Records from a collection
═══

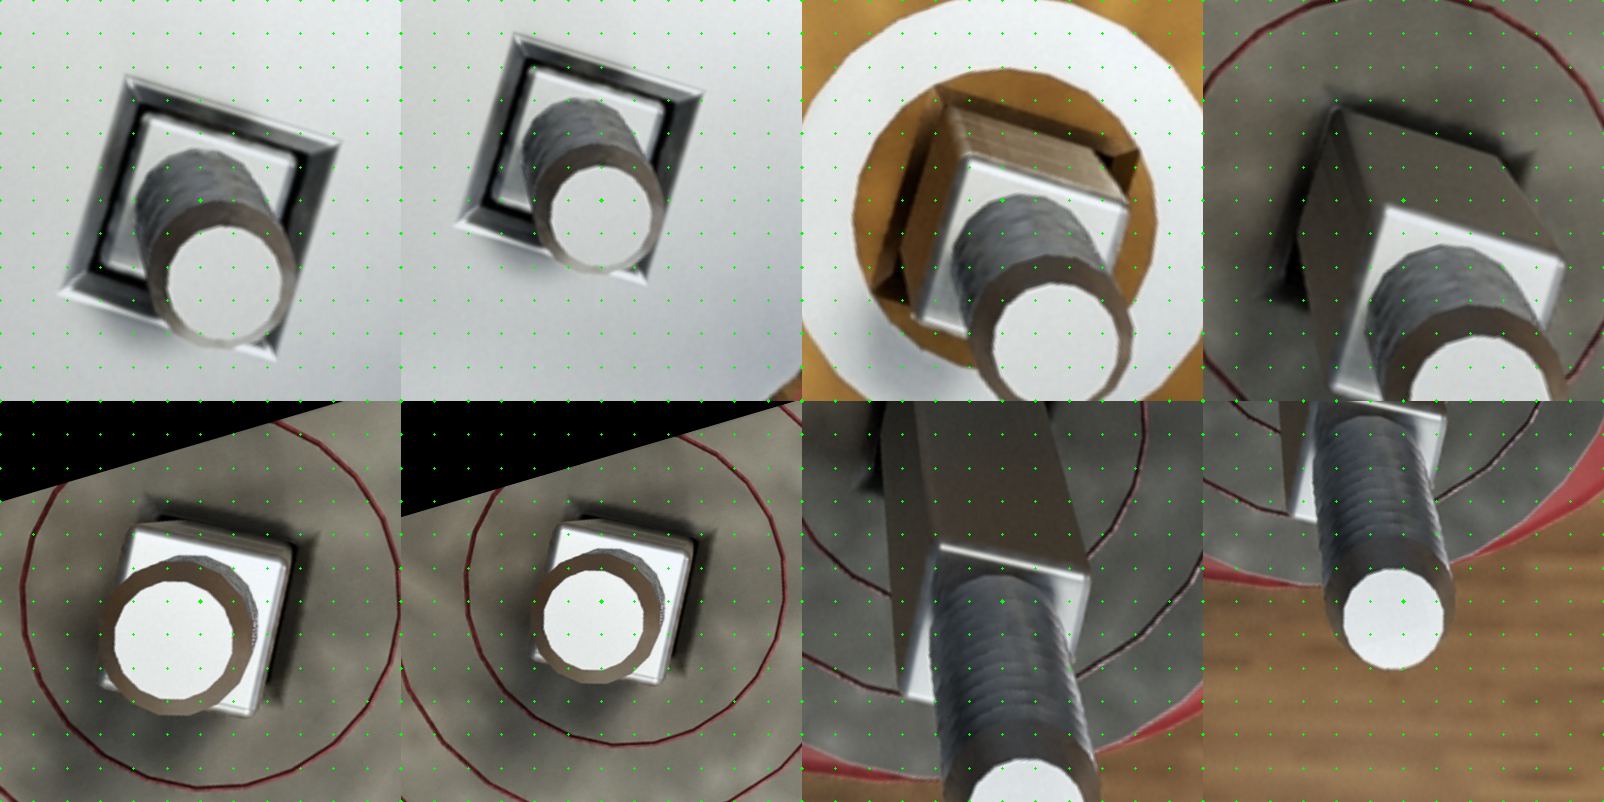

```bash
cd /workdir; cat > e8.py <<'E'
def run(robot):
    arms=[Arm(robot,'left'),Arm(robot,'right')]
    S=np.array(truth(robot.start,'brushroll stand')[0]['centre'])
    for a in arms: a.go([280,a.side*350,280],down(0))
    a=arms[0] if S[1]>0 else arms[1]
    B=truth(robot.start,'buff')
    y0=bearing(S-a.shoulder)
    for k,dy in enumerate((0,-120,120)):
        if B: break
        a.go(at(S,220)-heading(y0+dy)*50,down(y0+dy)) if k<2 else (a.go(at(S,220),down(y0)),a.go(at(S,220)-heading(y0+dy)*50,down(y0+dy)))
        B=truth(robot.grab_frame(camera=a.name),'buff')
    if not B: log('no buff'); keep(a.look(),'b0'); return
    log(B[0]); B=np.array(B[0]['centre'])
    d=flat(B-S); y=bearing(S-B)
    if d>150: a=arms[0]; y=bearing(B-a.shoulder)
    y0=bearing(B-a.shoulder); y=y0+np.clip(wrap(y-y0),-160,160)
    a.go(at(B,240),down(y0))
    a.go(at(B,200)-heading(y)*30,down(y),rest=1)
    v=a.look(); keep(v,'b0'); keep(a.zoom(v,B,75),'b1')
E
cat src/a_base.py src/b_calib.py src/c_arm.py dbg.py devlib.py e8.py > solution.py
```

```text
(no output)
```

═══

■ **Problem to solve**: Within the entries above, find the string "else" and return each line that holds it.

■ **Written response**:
    a=arms[0] if S[1]>0 else arms[1]
        a.go(at(S,220)-heading(y0+dy)*50,down(y0+dy)) if k<2 else (a.go(at(S,220),down(y0)),a.go(at(S,220)-heading(y0+dy)*50,down(y0+dy)))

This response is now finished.